Вот, например, слесари. Каждый из нас хоть раз, да видел настоящего живого слесаря. Кажется, ничего особенно любопытного. А вот и нет! Вы знаете, какая у них тонкая, ранимая душа? И как им больно порой натыкаться на холодную стену отчуждения и неприязни?.. Вот чтобы не натыкаться лишний раз на стены, они и носят длинные ржавые трубы на плечах. Ржавые – это потому что новенькие, блестящие железяки они устанавливают в домах. И нам тепло, светло, можно помыться и покакать. Главное – во всём доверять своему слесарю. Говорит: надо перекрывать! – значит, действительно надо. Не вздумайте сомневаться, спорить или смеяться над слесарем. Он обидится, возьмет свой портфель с инструментами, поднимется в небо и улетит в тёплые края. Туда, где люди добрее, а батареи сделаны из леденца и портвейна.

Не менее интересны рабочие-путейцы. Те, что из трамвайных депо. В летнее время они целыми днями ковыряются в рельсах, плюются и лукаво подмигивают проезжающим мимо гражданам. А зимой впадают в спячку где-нибудь в рощице неподалёку. Так они могут спать до самой весны. Вольно и невозбранно храпят путейцы, и снятся им аксиомы о непересекающихся стальных линиях. К несчастью, иногда что-нибудь тревожит их сон. Будь то сильный мороз, оттепель или припозднившийся грибник – в любом случае путейцы встают, берут свои железные дрючки и стукалки и направляются к ближайшим рельсам. Непроспавшиеся, несчастные и злые, напоминают они медведей-шатунов. Холод, бескормица и инстинкт гонят их к тяжкой и бессмысленной работе. И у редкого пассажира не навернётся жалостливая слеза при виде их красных рук, оранжевых жилеток и тоскливых глаз.

Но это всё лирика. Послушайте лучше правдивый и леденящий душу рассказ об одном очень талантливом и бедном поэте. Так вот.

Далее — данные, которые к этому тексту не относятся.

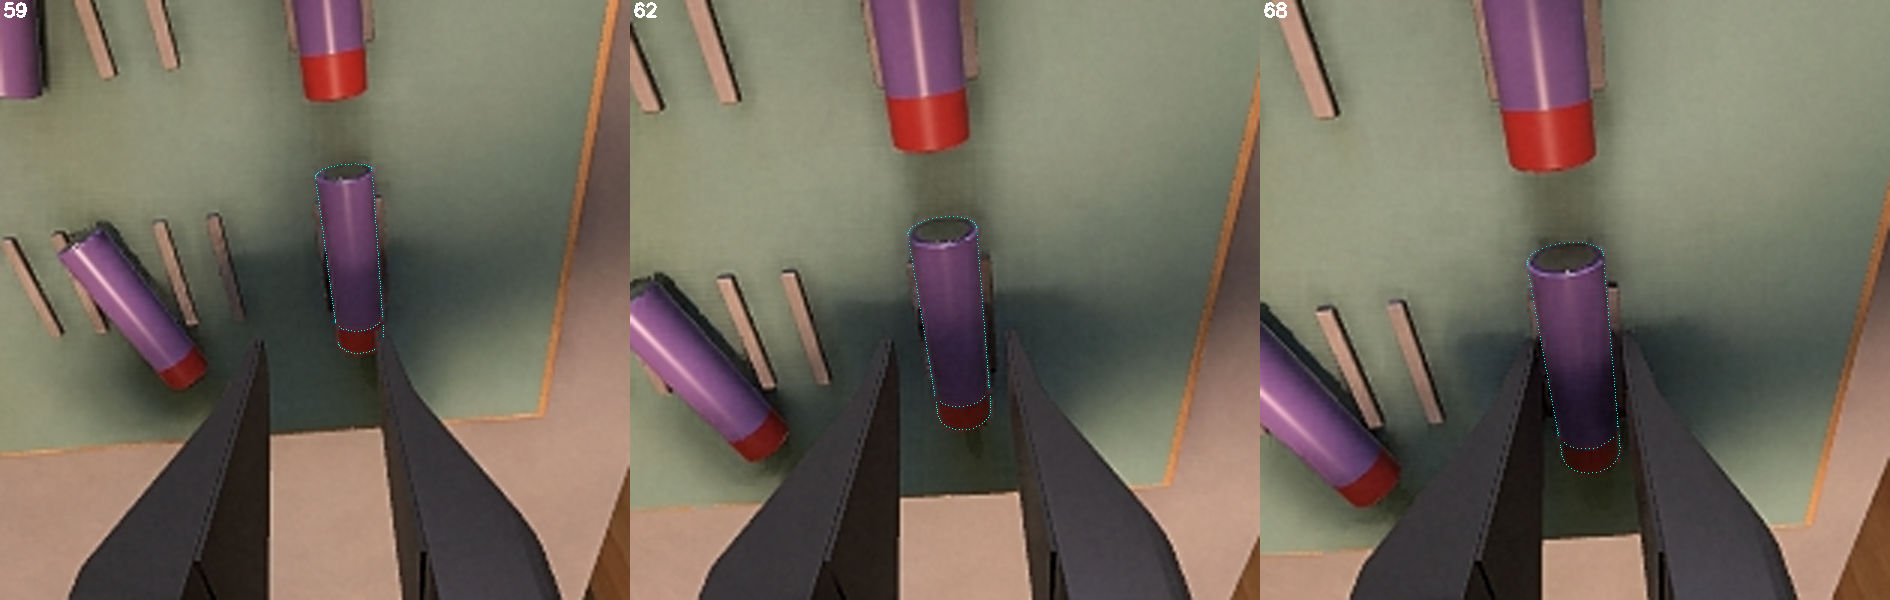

Жил да был один очень талантливый и бедный поэт. Не то чтобы он был бедным, в смысле – кушать нечего. Вовсе нет. Кушал он хорошо, довольно часто и регулярно. Просто издатели, которым он приносил свои стихи, вежливо улыбались, ссылались на занятость, а потом долго смотрели в спину уходящего поэта, шепча: «Бедный, бедный мальчик!».

Поэт этот много пил. И не воду, разумеется. Знаете ли, так уж у поэтов заведено – пить много, но не воду. Ещё у них заведено иметь голубую честолюбивую мечту, и наш поэт отнюдь не был исключением. Он мечтал написать гениальную балладу. Вот с этим было намного сложнее. Если пить горазд каждый дурак, то балладу написать под силу не каждому. А чтоб она ещё и гениальной оказалась – это только редкий дурак сможет.

Но поэт всё-таки пытался. Пил, значит, свою не воду, пачкал страницы чернилами, страдал. Ведь для гениального-то поэта – что самое главное? Правильно, страдание. Без него никуда.
Бывало: выпьет поэт, посидит, покурит, отдохнёт. Потом зажмёт себе палец дверью – и ну страдать! Плачет он, болезный, вопит как резаный, а не сдаётся. «Ни дня без строчки!» – говаривал дедушка поэта. Тот тоже был крупный писатель в своё время. Крупный, но очень скромный: избегал известности и творения свои никогда не подписывал. Впрочем, ладно – не о нём сейчас речь.

Так что вы себе думаете?.. Поэт мучился-мучился, да и написал гениальную балладу. Да-да. Её напечатали, автору дали орден и позволили пожать руку кому-то важному. Поэт зажил припеваючи: огромные гонорары, поездки с лекциями по всему миру, персональная пенсия. Детишки в школах балладу наизусть учат. Женился на принцессе, почитательнице бессмертного таланта. В общем – счастье.

Но иногда, глухой зимней ночью, поэт осторожно встаёт с кровати и идёт на кухню. Там он, не зажигая света, выпивает стаканчик (не из-под крана, сами понимаете), тихонько курит в форточку. Потом запихивает в рот фланелевую тряпочку, чтобы не разбудить криком жену, и засовывает в дверной косяк свои гениальные пальцы.